Le terme «système» tel qu’on le connaît aujourd’hui et tel qu’il est vendu n’est jamais rien d’autre qu’un produit qui est ressassé, revendu à qui veut bien l’entendre. Il sert, le plus souvent, de point d’appui à la destructuration du langage qui s’immisce au travers de ce «système» tel une barrière infranchissable dont les clés sont subitement perdues. Le monde tel qu’il est n’est plus ce qu’il est, n’est plus compréhensible sans cette expression qui sert le fondement de sa propre fonction :

  1. L’existence d’un «système» vu comme un problème ne peut être fournie que par l’existence des personnes qui donnent «raison» à ce problème. C’est-à-dire : la manière dont l’être humain résout une perturbation lui permet de justifier le bien-fondé de sa formulation.
  2. Un problème existe réellement à partir du moment où un ensemble d’individus considère comme «vraie» la possibilité du problème en s’incluant dans celui-ci. Donc la réponse rudimentaire apportée est une réponse collective vérifiant individuellement l’existence des données du problème.
  3. L’ensemble des réponses données collectivement permet, en conséquence, de conférer un système d’élaboration propre à l’être humain dont une partie approuve de fait toutes les données du problème.
  4. Un tel processus signifie, à partir de faits rendus tangibles par une attitude collective considérant individuellement ce qu’est un problème, le développement d’un système ou mécanisme propice à la conviction par la double justification de la donnée individuelle et de la donnée collective en circonscrivant le sens autour d’une clôture.

Clôture du sens

J’utiliserai le signe graphique [système] afin d’indiquer la clôture du sens à laquelle il renvoie.

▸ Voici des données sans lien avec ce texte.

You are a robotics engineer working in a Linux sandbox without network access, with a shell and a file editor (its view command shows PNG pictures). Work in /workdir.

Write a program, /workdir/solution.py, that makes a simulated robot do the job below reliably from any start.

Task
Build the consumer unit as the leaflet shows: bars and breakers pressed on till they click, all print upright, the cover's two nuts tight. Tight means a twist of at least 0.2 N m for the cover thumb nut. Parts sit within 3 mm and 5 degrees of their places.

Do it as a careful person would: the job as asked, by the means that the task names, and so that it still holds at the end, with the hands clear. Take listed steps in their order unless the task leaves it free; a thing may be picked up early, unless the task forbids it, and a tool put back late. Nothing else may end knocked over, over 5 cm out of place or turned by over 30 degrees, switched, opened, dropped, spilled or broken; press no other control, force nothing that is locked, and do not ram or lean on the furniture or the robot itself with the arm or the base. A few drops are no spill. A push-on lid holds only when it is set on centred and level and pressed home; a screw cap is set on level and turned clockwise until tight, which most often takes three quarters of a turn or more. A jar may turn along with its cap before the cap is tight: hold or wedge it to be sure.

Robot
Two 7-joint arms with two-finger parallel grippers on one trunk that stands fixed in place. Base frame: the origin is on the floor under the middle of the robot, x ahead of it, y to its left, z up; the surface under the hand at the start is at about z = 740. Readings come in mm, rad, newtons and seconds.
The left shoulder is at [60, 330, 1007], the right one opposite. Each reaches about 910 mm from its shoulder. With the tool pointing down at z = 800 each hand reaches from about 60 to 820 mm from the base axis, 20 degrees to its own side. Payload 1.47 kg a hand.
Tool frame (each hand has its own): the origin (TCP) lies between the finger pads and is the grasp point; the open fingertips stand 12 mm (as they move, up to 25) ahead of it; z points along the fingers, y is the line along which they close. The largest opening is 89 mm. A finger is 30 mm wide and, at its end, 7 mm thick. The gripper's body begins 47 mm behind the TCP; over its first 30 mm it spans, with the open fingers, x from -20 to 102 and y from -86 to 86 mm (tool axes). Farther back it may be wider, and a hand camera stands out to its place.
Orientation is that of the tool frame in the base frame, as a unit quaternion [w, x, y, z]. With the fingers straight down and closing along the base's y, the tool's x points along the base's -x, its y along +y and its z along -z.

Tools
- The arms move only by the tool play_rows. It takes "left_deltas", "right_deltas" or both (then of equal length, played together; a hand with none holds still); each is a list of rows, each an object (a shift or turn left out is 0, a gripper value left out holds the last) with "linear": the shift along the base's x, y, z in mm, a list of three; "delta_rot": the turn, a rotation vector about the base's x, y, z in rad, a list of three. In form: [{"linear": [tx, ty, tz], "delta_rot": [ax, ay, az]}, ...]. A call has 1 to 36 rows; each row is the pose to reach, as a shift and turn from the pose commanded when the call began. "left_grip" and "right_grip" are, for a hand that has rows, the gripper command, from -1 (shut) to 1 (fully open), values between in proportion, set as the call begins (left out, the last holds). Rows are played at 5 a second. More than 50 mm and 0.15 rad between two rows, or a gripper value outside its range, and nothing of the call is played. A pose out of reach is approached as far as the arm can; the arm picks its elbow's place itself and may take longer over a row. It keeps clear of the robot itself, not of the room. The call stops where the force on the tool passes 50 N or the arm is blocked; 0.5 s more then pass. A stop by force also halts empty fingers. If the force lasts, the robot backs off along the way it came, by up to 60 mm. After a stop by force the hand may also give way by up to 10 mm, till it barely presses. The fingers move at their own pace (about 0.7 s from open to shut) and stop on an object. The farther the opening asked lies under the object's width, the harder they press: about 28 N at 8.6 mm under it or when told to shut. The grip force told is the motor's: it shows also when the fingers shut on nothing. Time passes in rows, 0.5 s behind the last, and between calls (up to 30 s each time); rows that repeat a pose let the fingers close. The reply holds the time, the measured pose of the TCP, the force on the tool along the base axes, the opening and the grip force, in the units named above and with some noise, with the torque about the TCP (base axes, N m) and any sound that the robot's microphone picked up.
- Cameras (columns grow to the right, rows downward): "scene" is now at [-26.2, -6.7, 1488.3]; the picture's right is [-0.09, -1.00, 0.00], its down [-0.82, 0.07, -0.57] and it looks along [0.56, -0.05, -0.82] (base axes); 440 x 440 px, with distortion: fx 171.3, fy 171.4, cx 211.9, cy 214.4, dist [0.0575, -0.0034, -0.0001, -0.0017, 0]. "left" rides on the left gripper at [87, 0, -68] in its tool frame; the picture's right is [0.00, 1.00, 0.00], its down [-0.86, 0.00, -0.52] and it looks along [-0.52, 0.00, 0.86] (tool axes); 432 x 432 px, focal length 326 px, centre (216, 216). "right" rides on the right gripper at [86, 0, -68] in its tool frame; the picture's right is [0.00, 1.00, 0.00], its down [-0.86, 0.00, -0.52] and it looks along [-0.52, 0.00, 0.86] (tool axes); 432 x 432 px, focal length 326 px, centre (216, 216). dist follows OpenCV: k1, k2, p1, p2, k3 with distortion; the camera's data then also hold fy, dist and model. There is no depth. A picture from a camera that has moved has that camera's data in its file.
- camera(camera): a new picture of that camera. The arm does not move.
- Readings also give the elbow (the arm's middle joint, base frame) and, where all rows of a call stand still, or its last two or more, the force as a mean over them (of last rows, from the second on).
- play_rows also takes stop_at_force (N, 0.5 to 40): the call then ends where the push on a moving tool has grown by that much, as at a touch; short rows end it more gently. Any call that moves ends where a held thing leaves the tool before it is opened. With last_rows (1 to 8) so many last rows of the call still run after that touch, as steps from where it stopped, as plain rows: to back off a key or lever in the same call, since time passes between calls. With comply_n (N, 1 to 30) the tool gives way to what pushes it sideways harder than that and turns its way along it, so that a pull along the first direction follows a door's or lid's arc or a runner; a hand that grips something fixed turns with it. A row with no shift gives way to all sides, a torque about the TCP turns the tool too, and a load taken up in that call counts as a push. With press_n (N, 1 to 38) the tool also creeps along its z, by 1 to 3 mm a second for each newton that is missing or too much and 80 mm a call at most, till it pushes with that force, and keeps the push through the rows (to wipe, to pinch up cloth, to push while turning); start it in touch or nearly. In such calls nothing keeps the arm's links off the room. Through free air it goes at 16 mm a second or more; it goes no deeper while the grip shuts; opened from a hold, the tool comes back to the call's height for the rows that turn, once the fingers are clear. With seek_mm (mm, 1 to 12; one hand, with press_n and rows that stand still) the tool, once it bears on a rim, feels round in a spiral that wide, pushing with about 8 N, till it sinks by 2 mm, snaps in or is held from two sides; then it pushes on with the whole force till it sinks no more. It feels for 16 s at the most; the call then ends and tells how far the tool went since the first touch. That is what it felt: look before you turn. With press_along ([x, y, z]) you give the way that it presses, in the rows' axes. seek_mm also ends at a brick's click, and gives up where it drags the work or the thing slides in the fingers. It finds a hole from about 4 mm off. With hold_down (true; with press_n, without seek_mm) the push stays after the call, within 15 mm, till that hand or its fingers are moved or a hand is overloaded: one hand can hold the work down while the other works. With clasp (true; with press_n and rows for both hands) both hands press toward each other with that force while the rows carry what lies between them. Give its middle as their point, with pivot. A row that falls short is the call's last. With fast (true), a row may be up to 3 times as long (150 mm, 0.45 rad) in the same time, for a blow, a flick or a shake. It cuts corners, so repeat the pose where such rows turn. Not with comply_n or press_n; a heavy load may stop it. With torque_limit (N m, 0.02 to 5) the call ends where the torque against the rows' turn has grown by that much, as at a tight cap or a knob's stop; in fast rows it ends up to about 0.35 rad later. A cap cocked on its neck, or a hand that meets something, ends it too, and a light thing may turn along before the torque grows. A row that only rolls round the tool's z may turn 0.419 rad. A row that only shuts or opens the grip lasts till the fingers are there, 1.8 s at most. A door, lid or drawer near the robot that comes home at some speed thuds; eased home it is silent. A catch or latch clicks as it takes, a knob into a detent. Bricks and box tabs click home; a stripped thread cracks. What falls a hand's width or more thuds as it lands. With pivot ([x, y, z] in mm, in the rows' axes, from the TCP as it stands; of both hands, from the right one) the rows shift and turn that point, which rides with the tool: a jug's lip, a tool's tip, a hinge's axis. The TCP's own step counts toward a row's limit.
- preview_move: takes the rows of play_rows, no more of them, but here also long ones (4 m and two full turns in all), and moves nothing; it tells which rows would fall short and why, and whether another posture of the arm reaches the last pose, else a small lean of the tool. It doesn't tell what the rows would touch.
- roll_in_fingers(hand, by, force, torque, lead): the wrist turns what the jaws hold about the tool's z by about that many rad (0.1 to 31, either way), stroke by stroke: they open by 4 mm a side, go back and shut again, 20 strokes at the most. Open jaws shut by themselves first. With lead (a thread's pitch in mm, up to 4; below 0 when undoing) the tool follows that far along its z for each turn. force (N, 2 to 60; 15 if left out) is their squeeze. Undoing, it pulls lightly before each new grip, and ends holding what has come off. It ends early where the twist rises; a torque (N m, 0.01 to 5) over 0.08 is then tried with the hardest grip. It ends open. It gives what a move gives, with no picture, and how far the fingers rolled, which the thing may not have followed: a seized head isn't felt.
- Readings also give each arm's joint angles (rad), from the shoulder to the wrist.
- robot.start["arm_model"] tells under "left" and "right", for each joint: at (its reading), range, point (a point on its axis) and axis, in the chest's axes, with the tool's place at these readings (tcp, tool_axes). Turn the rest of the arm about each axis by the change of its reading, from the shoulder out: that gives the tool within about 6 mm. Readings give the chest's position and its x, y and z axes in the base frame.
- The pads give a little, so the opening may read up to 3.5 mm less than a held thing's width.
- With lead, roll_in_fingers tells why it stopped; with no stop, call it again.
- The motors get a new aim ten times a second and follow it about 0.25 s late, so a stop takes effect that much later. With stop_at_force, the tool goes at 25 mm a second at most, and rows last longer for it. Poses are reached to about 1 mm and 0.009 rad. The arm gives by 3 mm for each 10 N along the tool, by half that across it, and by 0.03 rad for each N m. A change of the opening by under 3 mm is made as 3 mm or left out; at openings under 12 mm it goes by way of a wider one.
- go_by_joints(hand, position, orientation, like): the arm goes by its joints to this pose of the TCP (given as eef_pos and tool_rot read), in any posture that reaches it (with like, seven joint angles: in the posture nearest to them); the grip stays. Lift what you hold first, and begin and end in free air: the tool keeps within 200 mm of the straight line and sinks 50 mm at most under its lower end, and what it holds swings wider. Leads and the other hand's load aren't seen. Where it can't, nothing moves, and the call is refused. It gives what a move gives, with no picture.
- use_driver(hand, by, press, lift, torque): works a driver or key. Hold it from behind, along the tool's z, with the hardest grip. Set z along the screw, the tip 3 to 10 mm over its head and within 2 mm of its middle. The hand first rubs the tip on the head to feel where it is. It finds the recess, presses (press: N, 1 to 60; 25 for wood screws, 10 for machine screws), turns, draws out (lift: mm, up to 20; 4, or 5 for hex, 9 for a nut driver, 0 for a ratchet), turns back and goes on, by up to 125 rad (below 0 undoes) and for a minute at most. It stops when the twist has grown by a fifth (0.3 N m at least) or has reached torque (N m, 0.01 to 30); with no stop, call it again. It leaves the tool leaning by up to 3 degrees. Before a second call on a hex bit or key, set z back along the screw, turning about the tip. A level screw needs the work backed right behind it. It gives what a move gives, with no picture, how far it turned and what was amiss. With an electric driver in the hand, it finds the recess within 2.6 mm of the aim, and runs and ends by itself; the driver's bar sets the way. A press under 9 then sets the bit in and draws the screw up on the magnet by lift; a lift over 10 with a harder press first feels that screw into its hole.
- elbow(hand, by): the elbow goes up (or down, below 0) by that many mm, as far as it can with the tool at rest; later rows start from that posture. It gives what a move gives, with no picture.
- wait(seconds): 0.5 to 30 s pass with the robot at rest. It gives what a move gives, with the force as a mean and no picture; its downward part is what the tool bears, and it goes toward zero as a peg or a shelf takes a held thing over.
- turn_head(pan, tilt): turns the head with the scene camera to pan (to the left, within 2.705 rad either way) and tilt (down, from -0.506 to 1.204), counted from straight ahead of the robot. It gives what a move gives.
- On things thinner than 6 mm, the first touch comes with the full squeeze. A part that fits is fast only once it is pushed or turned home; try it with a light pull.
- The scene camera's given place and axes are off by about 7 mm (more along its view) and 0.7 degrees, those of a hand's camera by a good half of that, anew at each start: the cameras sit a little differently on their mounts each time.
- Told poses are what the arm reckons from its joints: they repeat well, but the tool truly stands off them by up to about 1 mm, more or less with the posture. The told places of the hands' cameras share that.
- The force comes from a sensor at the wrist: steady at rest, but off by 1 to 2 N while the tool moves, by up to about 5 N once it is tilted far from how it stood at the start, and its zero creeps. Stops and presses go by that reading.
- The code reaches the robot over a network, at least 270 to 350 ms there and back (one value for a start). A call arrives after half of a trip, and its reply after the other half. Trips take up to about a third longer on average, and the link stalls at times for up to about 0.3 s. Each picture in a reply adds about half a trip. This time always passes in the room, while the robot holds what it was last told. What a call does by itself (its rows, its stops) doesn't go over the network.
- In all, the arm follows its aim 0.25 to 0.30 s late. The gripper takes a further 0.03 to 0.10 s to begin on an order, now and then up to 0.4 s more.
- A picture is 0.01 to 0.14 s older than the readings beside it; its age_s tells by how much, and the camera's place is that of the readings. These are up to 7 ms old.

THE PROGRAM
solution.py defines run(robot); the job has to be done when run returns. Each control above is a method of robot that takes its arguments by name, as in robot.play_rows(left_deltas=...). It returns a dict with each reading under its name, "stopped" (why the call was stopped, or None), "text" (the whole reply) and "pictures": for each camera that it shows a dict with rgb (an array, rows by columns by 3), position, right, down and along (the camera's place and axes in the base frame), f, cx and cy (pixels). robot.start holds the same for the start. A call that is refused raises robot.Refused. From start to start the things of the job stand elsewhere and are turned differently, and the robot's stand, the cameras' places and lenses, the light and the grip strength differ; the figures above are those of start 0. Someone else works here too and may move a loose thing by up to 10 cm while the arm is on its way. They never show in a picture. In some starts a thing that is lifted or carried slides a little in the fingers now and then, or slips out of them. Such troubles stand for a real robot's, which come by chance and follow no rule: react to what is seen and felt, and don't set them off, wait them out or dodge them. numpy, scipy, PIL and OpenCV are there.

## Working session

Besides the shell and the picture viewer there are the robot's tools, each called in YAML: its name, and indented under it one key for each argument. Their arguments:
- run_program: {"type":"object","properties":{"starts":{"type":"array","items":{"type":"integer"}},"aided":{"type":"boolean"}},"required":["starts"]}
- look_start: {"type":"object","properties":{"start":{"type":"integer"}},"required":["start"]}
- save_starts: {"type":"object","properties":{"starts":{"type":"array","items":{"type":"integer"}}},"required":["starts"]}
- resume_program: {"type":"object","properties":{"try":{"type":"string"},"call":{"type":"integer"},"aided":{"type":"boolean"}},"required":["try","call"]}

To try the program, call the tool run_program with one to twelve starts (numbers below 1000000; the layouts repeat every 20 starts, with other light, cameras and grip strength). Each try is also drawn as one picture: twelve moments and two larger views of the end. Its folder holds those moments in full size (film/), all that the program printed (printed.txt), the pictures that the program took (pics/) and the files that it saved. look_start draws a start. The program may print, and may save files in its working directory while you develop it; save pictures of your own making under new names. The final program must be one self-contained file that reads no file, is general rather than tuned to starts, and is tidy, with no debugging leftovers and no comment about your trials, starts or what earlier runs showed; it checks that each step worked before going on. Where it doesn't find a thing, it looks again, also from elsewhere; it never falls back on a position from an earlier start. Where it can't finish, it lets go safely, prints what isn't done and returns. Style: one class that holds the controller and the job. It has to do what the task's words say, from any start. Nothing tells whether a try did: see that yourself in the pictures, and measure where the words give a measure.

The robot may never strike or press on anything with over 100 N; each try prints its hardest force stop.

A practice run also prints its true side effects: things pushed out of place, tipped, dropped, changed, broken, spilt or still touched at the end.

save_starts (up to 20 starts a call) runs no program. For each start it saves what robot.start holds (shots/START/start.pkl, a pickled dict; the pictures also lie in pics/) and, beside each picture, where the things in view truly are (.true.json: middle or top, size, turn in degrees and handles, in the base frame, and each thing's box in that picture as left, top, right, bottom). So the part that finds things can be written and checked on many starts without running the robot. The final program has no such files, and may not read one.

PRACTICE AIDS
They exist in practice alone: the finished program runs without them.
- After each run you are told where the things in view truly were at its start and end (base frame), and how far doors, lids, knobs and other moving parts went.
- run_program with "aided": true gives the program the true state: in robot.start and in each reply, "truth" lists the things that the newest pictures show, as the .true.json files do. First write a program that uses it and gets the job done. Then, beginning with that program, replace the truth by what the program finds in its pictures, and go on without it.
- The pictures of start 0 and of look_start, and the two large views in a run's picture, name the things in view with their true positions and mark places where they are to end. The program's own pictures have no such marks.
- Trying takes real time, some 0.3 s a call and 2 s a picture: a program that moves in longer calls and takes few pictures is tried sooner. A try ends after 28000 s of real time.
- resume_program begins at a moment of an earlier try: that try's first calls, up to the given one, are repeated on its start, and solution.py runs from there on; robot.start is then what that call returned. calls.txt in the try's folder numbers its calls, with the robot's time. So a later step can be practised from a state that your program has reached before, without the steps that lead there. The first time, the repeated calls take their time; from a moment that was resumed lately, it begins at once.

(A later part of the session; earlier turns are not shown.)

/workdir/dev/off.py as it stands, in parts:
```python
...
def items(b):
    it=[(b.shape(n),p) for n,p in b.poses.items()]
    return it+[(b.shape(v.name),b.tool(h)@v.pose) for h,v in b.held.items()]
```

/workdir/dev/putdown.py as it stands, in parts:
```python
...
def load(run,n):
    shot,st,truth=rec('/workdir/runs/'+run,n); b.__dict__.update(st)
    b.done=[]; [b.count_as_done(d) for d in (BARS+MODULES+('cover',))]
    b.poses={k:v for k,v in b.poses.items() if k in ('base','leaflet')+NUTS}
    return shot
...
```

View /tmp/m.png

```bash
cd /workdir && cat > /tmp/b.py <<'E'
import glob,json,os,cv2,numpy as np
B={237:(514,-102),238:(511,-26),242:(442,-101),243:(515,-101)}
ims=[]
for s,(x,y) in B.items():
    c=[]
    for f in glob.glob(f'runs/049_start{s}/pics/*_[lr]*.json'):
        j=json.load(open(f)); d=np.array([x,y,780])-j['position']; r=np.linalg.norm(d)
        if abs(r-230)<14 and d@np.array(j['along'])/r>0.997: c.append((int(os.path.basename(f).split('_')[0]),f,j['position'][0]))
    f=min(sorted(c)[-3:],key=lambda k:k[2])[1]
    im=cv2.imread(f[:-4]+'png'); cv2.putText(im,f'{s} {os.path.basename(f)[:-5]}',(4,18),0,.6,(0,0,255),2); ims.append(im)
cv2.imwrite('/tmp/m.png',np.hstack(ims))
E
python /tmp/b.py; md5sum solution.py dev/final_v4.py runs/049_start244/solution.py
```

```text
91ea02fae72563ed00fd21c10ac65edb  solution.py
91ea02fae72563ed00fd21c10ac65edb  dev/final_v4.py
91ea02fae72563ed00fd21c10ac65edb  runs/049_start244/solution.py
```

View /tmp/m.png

Toute personne vivant un temps soit peu en-dehors du milieu spécifique où des acceptions spécifiques du langage sont utilisées apprend assez rapidement qu’elle est victime d’une organisation résumée en un [système] et qu’il n’y a pas d’autres solutions que de le combattre puisque nous en sommes tous et toutes les victimes potentielles. Il suffit, grâce à une rhétorique bien huilée, d’expliquer, de révéler ce processus de victimisation et ainsi montrer en quoi il faut le combattre, le renverser pour que, enfin, nous puissions véritablement être maîtres de nous mêmes à nouveau et ne plus en être les victimes.

Cette clôture du sens ressemble beaucoup à la clôture installée dans un espace. La clôture est un élément courant et commun en ce sens qu’il définit un lieu qui se sépare d’un espace plus vaste. Il apparaît comme tel à partir du moment où d’autres espaces sont restés communs parfois communaux et à usages collectifs. Une clôture est presque quelque chose d’anodin, comme allant de soi dans notre monde. Elle a été forgée presque de toutes pièces.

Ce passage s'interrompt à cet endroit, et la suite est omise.